Industrial farming and deforestation are the leading causes behind the degradation of soil. Grape growing and large parts of the wine industry remain very much part of that problem. France’s vineyards, as an example, are the country’s biggest consumers of chemical fungicides, insecticides and herbicides. These products can devastate the life in the soil and completely disrupt the biodiversity of a region. Although viticulture represents just 3% of France’s agricultural land, the sector spreads 20% of the country’s fungicides.

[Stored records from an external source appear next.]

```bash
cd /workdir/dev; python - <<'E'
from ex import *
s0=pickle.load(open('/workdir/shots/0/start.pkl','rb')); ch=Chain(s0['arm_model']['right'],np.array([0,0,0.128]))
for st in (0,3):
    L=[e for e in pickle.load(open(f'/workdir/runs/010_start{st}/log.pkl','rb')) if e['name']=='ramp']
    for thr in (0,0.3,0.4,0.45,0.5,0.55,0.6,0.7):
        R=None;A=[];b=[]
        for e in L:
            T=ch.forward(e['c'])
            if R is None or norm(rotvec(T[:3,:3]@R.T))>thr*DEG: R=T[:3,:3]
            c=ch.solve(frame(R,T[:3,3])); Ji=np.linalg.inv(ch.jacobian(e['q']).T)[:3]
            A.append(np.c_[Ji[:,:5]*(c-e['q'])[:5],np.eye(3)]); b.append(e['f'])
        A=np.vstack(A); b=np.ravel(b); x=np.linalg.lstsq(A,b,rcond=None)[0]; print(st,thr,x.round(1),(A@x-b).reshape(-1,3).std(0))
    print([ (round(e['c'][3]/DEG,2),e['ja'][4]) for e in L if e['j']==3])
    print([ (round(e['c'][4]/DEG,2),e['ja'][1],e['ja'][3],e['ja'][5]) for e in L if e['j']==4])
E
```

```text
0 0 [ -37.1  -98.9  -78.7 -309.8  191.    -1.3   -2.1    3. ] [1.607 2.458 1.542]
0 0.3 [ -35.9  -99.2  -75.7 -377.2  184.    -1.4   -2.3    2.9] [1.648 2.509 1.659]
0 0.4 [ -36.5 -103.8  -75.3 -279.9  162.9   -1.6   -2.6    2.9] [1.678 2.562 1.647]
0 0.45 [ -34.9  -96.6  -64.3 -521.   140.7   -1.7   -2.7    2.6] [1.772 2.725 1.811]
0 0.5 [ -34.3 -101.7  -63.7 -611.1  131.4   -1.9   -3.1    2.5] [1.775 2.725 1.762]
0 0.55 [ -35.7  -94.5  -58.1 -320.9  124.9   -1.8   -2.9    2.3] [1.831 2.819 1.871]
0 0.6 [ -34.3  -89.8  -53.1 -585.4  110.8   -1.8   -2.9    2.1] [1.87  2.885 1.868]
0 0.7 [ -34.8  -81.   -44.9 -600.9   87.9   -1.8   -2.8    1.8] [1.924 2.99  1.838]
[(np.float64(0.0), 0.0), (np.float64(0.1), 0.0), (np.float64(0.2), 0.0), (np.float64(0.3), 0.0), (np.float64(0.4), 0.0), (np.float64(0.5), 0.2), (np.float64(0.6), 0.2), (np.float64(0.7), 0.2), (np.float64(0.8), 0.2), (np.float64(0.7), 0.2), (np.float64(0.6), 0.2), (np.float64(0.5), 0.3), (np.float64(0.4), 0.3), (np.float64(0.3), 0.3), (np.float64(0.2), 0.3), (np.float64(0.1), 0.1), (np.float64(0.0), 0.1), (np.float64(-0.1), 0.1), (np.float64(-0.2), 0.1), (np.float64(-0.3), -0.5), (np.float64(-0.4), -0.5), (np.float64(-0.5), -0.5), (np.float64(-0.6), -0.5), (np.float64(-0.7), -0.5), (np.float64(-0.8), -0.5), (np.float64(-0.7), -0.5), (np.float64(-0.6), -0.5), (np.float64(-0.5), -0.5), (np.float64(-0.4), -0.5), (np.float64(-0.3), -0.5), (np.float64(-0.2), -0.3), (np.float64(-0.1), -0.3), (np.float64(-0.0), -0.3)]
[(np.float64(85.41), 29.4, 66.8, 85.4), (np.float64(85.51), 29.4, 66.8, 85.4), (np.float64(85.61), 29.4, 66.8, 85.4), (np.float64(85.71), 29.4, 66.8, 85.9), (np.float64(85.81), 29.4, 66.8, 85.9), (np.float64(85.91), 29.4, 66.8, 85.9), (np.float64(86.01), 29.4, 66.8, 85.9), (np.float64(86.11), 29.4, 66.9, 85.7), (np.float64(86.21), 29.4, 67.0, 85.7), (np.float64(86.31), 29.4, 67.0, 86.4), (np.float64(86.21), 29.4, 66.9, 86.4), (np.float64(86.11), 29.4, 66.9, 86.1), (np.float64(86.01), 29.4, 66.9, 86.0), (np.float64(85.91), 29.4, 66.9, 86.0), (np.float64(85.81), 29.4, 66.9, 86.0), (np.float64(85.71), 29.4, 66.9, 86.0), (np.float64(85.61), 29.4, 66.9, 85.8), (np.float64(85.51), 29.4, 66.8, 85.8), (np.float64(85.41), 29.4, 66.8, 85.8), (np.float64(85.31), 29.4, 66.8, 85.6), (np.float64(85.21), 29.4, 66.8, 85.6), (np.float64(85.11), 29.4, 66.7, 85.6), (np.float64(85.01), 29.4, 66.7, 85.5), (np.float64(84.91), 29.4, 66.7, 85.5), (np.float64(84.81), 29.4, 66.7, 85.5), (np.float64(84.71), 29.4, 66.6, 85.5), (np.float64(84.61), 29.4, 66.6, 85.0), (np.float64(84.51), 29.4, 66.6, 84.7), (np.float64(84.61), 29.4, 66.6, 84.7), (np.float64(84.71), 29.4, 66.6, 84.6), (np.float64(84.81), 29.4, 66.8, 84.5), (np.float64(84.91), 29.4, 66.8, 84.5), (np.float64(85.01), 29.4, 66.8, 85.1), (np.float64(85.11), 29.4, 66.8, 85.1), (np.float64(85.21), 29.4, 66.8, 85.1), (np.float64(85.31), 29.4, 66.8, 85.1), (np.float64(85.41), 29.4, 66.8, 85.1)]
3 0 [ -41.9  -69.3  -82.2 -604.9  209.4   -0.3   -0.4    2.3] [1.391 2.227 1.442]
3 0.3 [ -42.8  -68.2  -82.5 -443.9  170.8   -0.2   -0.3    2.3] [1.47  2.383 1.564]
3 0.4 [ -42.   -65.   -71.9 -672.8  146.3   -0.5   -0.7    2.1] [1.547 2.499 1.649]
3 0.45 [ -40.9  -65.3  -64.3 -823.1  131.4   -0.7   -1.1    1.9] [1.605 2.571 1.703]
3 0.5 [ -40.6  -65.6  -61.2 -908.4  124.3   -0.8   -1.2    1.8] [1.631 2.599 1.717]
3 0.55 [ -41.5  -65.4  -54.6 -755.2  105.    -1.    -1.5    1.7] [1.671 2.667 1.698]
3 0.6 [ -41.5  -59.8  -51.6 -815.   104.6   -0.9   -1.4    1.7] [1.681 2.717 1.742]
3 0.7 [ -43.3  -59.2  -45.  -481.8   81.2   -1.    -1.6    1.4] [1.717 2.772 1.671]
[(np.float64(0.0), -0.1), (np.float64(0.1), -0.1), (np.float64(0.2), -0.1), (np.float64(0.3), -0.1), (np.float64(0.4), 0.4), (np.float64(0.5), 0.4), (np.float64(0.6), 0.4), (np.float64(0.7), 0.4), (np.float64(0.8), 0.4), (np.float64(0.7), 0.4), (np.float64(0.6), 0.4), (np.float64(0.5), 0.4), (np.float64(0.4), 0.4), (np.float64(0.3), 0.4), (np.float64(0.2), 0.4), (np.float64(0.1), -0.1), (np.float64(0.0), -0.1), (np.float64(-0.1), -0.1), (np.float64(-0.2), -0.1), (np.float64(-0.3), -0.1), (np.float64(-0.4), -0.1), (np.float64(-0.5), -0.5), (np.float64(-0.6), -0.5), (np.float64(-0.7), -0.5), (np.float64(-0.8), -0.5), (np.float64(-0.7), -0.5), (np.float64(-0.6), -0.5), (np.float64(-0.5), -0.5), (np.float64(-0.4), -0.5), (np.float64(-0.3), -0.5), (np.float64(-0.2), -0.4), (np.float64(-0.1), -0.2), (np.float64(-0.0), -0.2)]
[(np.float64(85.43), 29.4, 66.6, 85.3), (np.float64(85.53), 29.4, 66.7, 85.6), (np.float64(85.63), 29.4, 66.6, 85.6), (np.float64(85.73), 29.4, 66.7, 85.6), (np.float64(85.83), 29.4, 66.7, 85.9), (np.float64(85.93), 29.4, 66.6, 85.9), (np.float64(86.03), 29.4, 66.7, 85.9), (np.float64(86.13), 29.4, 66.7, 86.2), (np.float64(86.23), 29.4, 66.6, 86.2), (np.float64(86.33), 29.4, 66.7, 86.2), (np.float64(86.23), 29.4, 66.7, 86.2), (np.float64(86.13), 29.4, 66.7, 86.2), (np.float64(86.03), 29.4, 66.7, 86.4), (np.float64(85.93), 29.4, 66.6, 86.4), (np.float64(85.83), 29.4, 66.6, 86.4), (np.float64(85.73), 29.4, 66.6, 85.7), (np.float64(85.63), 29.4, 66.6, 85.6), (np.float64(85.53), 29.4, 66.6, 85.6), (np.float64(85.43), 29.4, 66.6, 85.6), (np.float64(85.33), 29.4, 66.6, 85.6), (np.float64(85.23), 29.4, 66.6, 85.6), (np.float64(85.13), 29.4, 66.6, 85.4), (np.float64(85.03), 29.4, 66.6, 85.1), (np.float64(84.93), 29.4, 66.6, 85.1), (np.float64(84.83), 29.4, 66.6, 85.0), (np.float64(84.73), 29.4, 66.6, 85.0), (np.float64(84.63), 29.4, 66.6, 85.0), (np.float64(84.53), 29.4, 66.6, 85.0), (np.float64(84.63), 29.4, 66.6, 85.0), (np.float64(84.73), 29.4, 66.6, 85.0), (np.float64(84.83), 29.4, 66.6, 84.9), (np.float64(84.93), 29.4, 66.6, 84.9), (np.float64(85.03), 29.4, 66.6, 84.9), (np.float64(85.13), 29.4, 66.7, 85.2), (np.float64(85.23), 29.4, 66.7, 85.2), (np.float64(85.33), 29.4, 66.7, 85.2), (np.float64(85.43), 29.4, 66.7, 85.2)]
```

Many vignerons have tried to reduce chemical inputs, either using them as a last resort or not at all. Some believe non-chemical additions of copper and sulphur typically used to treat fungal diseases (the biggest threat to yields) are more damaging to the environment than systemic chemical interventions. It is a complex picture.

But there are vignerons committed to non-chemical approaches – growers who believe they can offer alternative methods that are both sustainable for the future and remain commercially viable. While there are various approaches, they all share the belief that protecting the health of the soil is fundamental to their vineyard’s long-term future, as well producing a farming system that is not only sustainable but regenerative, in that it sequesters more carbon dioxide in the soil than it takes out. Exactly how this is practised remains a contentious debate.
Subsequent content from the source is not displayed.